After more than 60 years in circulation, Marvel doesn’t have too many fresh surprises up its sleeve, but one major revelation is changing how the world looks at one of Spider-Man’s greatest villains.
Venom has been around since 1988, and — for around 35 years — he’s been perhaps the biggest pain in Spider-Man’s perfectly toned backside. He’s destroyed entire city blocks, nearly killed Peter a few dozen times, and even tested his mettle against Superman. Through it all, the black-suited menace was substituting something truly ungodly for Peter’s lab-made webs.
After decades of watching Venom, and even Pete in his emo boy era, swing around the city on inky black “webs,” a recent Venom comic ruined our childhoods in one fell swoop. A quick conversation between Venom and Flexo revealed, mid-fight, that — for all these years — Venom wasn’t swinging around on web at all. He was slinging actual crap — not the figurative kind, but the real deal — each time he swung from one building to another or secured an enemy in a mass of sticky black substance.
That substance, in case I’m not being clear enough, is poop. Venom’s poop, to be specific — and, no, I’ll never recover from this big reveal. It came about in Venom #22, and didn’t sport nearly the drama it deserved. Instead, Dylan Brock (Eddie Brock’s son, and the current home to the symbiote) makes the benign observation while discussing sustenance with Venom.

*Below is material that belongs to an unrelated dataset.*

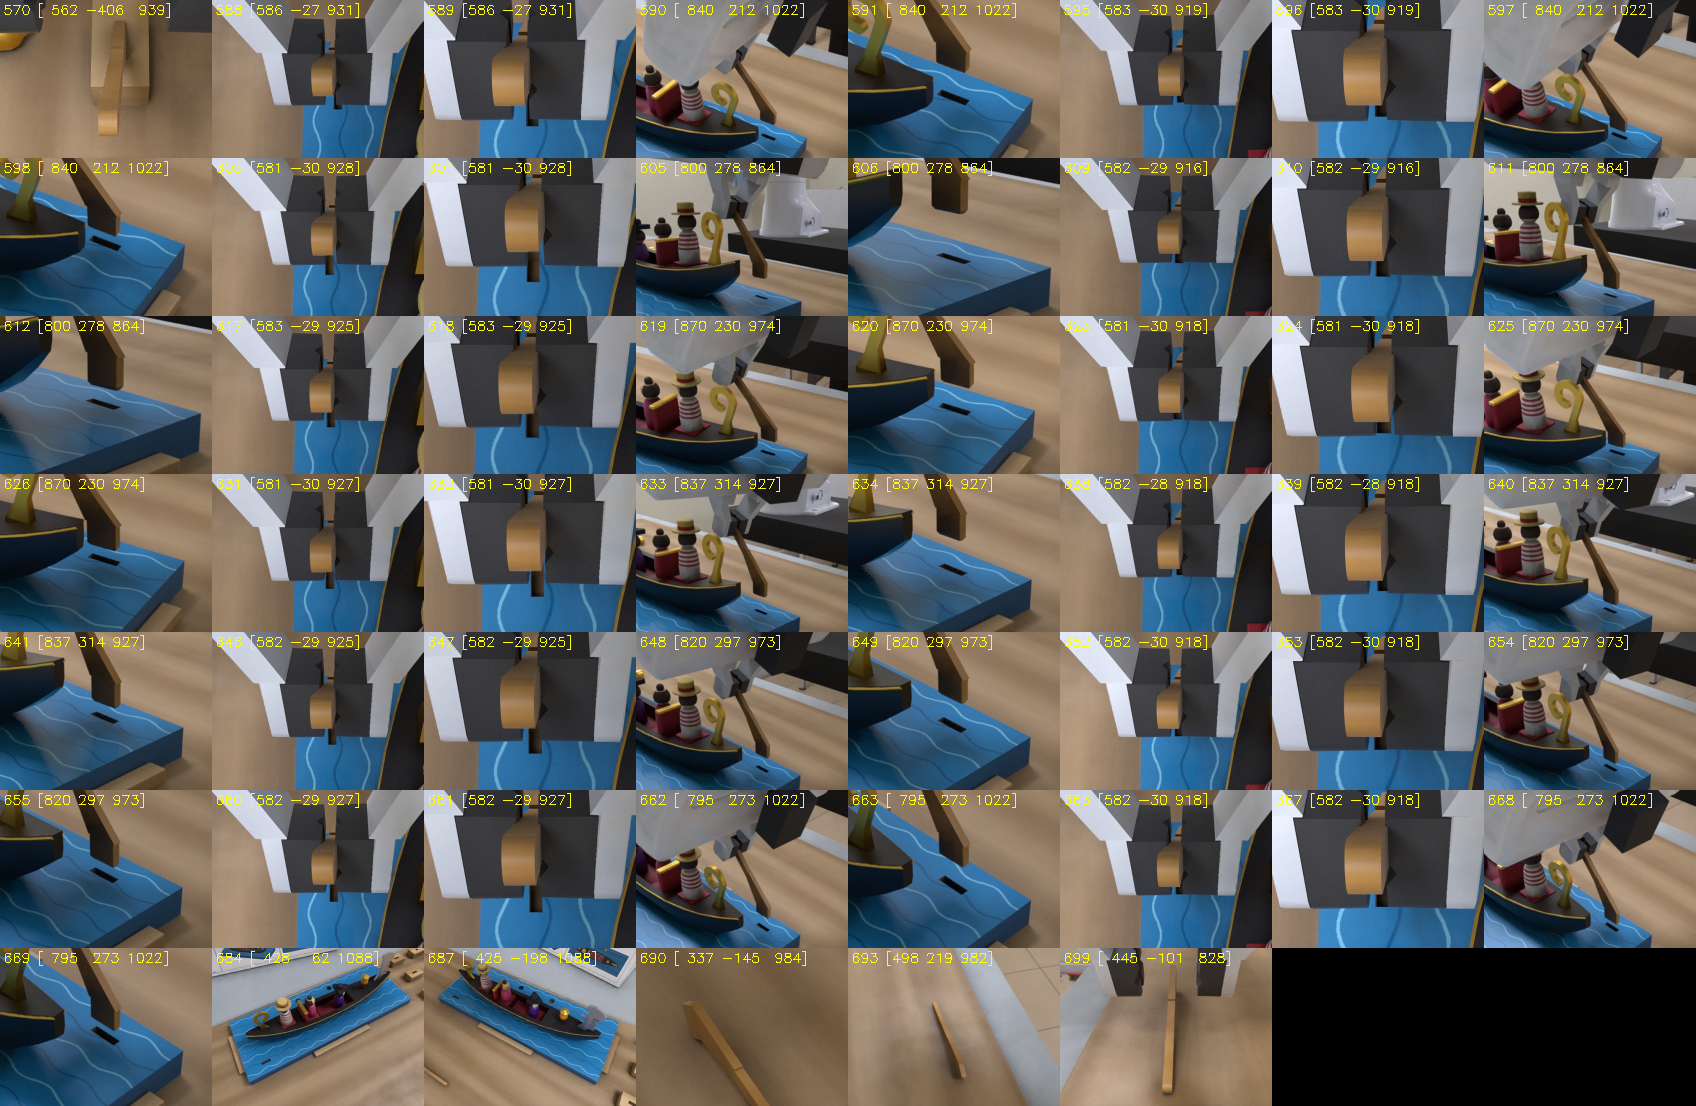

Noting that they’ll soon need to eat “something Man-Sized” if they want to build up more web-fluid, Venom paves the way for the young Brock to make the big reveal. He then informs a confused Flexo that his web-fluid is made of “Symbiote waste,” which is stored within symbiote hosts, who then “shoot strands of it all over the city.”
Um… what? Those webs are made of actual alien waste?! Every fight between Spidey and Venom is suddenly taking on new implications, as I recall each and every time that black goo (gag) has coated every inch of my favorite superhero.
Not to mention when Pete used it for himself. Let’s not forget that he’s bonded with the Venom symbiote too, and enjoyed a stress-free swing around the city, without need for that synthetic web-fluid he’s always cooking up.
As it turns out, he should have been using some more… natural materials.